Failures in public schools impact the workforce

The inability of Oklahoma’s public school system to produce enough competent students in basic academic subjects creates significant labor issues that worsen over time and discourage the creation of new jobs, based on data presented to lawmakers at a recent hearing.

Ben Lepak, executive director of the State Chamber Research Foundation, told members of a Joint Committee task force on pandemic relief funding that Oklahoma has thousands more jobs than it currently does. There were many job seekers, especially in fields requiring a level of education.

“We’re running out of people,” Lepak said.

In 2021, he said there were about 36,000 more job openings than people looking for work in Oklahoma.

“The areas where we have challenges and gaps in this workforce are the areas that are seeing the fastest growth in demand for these occupations,” Lepak said. “And so it’s not just a 2021 problem or a 2022 problem. It’s a problem that we’re going to continue to face as a state, and in fact it’s going to get worse if we don’t. let’s not solve.”

Of the 36,000 excess postings, 21,000 were for jobs requiring a bachelor’s degree and another 1,000 required an associate’s degree.

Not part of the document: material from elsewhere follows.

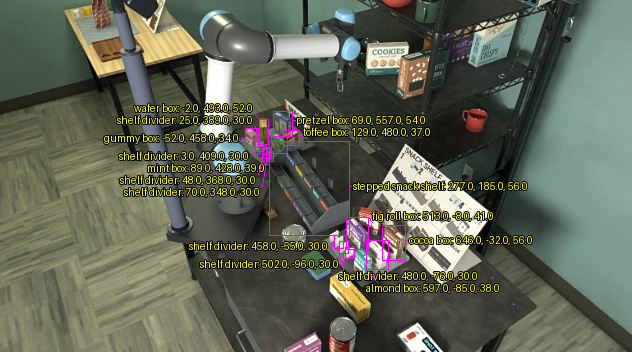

Oklahoma ranked 45th out of 50 states for the percentage of the working-age population with a four-year bachelor’s degree in 2022, with about 26% of workers in Oklahoma holding a degree.

But in rankings based on the share of the population with a degree in a STEM (science, technology, engineering, and math) field, Oklahoma’s position has fallen even further.

“I hate to be the bearer of bad news,” Lepak said. “We rank 50th out of 50 states.”

Oklahoma’s poor ranking for college graduation has its roots in poor performance in its K-12 public school system.

According to state test results for the 2020-2021 school year, the most recent for which results are currently available, only 24% of Oklahoma 11th graders had science proficiency or better, while only 21 % mastered mathematics.

These low proficiency rates were little different from results produced during the pre-COVID 2018-2019 school year, when 24% of Oklahoma 11th graders were proficient or better in science and 23% in math.

While funding is often blamed for poor outcomes in public schools, state data shows that even in many public schools with significant per-student funding – some schools receiving between $15,000 and $45,000 per student – school results often remain below average.

Chad Warmington, president and CEO of the State Chamber, said labor issues are a huge concern for Oklahoma business leaders.

When the Chamber recently polled Oklahoma business leaders and asked them to name the “number one issue threatening your business in Oklahoma or the threat to your ability to grow in Oklahoma,” Warmington said one response dominated.

“It was labor,” Warmington said. “(There) wasn’t even a close second.”

He said more than 60% of business leaders cite labor as the number one issue facing their business in Oklahoma.

A lawmaker said the findings are not shocking based on information gleaned from Oklahoma’s previous and unsuccessful efforts to attract major new business investment to the state.

“We’ve had a lot of feedback about why we’re losing these deals,” said Sen. Adam Pugh, a Republican from Edmond who chairs the Senate Education Committee. “I mean, I sat in a room with Saab. They were like, ‘It’s the people. It was as simple as that. “You don’t have the people to produce a plane of six-generation high-level training for the Air Force.”

In 2019, the Saab group chose to open an aircraft manufacturing plant in Indiana rather than Oklahoma.

Indiana consistently outperforms Oklahoma in academic achievement — and experts have found that strong school choice policies played a notable role in driving those results.

The Parenting Power of the Center for Education Reform! The index ranks Indiana third in the nation, noting that up to 90% of students in that state are now eligible for at least one of Indiana’s multiple-choice options.

The index indicates that 47% of fourth graders in Indiana are proficient in math and 37% of eighth graders. The average SAT score in Indiana was 1095 out of a possible 1600, and the average ACT score was 23.1 out of a possible 36.

In contrast, the index found that a significantly lower proportion of Oklahoma students were proficient in math, with only 35% of fourth graders testing proficient compared to Indiana’s 47%. Among eighth graders, only 26% of Oklahoma students were proficient in math, compared to 37% in Indiana.

Oklahoma’s average SAT score of 1048 was also significantly lower than Indiana’s average score, as was Oklahoma’s average ACT score of 19.7.

A March 2021 report released by the University of Arkansas Department of Educational Reform—”Education Freedom and Student Achievement: Is More School Choice Associated with Higher State-Level Performance on the NAEP?”—has ranked states by school choice desirability and compared these rankings with student scores on the National Assessment of Educational Progress (NAEP) tests, often referred to as “the national report card”.

The report ranked Indiana second out of 50 states on its Education Freedom Index, while Oklahoma was a distant second at 22nd. The report also ranked Indiana fourth in private school choice, while Oklahoma ranked 21st.

The University of Arkansas researchers found that “higher levels of educational freedom are significantly associated with higher NAEP achievement levels and higher NAEP achievement gains in all of our statistical models. “.